Welcome to Susan's, Sherue.

What a frightening experience. The bright side seems to be that you have really good support from Amanda and your boyfriend. I think you will find that to be a strength that you will appreciate more and more as time goes on. Not being alone in transition is a wonderful thing. :icon_hug: Great.

Thanks for introducing yourself.

I edited your post to remove the YIM. Please refer to the Site Rules linked below. Number 6 is the Rule to especially note. You are allowed to place the removed info in your signature line. Have a nice stay with us; I'm looking forward to reading more about your life and transition.

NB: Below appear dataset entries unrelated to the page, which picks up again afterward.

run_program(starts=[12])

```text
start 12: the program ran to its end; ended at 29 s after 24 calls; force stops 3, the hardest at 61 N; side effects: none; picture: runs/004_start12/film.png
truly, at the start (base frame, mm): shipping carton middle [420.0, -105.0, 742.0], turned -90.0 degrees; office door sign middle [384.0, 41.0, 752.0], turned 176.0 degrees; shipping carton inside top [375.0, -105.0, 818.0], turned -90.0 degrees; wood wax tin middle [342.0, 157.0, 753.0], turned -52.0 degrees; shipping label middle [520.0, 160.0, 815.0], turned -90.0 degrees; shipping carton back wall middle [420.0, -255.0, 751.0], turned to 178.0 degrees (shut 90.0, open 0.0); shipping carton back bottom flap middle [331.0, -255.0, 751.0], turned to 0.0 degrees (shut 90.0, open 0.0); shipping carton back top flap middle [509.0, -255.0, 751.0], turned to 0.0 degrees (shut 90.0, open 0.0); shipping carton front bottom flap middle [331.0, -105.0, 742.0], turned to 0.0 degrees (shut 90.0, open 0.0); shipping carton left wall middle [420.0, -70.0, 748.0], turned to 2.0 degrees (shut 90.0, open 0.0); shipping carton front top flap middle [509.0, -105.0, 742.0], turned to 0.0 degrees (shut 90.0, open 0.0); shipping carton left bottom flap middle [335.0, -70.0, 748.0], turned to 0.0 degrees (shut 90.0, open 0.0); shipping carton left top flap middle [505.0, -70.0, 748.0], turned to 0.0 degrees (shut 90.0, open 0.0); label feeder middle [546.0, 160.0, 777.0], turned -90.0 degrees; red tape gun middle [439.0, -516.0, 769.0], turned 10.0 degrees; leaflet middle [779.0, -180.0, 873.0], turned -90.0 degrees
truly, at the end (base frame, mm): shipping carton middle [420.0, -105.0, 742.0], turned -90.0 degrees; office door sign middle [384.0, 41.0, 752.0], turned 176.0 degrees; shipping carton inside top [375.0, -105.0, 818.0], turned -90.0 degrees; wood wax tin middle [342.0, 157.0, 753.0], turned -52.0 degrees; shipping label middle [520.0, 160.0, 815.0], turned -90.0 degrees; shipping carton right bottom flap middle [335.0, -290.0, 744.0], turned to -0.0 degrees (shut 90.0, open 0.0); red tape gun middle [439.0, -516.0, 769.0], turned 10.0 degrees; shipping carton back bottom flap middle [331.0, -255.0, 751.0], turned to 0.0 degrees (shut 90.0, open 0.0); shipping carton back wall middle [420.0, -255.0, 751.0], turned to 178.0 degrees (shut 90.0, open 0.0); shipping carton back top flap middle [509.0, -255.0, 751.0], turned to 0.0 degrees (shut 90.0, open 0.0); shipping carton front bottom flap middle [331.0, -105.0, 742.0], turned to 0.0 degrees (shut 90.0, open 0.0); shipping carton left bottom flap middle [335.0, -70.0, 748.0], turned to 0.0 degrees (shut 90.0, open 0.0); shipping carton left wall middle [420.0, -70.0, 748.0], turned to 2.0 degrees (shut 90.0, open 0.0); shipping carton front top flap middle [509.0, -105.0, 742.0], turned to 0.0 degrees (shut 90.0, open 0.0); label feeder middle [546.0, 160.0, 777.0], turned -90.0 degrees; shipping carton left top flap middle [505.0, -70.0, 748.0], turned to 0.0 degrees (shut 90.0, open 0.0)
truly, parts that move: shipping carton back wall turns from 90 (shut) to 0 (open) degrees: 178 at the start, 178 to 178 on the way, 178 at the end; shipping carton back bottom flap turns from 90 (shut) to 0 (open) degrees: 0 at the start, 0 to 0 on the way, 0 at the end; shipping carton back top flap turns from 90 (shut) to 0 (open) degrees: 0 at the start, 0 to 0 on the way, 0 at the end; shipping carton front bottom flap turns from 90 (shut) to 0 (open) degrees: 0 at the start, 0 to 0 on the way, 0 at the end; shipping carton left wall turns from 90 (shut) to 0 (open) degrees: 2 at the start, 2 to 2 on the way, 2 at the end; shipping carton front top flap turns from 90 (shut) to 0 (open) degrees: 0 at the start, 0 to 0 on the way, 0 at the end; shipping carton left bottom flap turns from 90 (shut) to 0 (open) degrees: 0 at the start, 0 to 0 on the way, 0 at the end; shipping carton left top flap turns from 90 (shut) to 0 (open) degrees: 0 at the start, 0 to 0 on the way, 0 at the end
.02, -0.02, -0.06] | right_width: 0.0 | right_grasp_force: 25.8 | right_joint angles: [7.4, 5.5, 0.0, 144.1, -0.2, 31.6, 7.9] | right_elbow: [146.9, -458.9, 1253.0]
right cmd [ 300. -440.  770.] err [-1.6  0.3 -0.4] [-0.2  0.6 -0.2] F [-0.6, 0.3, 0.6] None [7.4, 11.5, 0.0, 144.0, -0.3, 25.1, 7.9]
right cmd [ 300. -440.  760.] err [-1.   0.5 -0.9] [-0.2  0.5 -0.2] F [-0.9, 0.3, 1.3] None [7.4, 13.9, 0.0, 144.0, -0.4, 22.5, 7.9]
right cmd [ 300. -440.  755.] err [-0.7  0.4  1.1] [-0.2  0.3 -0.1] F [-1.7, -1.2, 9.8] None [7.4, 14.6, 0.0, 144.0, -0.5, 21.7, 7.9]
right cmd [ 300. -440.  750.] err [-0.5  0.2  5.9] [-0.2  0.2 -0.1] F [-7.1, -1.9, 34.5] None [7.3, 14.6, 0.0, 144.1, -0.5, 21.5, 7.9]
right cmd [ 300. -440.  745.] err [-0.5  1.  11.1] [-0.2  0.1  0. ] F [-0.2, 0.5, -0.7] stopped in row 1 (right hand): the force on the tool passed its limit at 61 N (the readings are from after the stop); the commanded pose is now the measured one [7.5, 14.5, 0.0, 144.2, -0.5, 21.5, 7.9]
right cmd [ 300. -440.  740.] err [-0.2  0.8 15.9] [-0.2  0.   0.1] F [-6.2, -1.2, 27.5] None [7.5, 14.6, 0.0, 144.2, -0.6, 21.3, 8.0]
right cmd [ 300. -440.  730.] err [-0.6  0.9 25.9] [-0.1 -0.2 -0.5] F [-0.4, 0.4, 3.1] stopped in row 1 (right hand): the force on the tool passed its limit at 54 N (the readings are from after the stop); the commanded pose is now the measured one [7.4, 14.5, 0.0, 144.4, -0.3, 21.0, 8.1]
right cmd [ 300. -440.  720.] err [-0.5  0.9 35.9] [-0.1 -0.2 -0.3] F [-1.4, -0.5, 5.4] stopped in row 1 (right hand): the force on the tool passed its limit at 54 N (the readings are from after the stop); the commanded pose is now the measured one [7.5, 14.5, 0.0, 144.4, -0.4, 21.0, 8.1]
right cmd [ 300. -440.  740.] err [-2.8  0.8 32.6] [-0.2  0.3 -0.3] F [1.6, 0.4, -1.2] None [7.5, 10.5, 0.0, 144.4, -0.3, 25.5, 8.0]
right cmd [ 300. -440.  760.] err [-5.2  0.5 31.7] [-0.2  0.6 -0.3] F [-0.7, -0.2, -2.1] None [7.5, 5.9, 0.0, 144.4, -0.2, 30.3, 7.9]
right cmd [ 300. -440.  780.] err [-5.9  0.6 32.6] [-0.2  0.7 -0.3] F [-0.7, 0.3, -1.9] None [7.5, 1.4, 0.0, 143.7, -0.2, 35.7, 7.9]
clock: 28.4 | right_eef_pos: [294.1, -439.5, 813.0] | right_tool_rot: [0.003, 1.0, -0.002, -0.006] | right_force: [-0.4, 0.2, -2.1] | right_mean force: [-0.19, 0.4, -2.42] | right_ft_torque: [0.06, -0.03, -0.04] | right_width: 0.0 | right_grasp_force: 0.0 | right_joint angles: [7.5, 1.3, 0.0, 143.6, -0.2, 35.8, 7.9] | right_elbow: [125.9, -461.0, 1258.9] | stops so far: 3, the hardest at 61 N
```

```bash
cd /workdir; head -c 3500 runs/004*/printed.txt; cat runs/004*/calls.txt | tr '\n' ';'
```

Near-death experiences seem to often be a an avenue that opens for people to actually live into themselves rather than denying huge parts of themselves. I'm sorry for your hospitalisation, but it looks as if the experience has actually had a lot of value for you!! Wonderful!

Please take some time to read The Site Rules and on The Main Page you can discover Links, Chat and Wiki for your use as well. You might also want to go to the "Announcements" section and read the two posts "Post Ranks" and "Reputation Rules" to help you with some knowledge about when you can apply your own avatars, PM, and what those lil stars mean beneath all of our names and how to get them for yourself as well!! :)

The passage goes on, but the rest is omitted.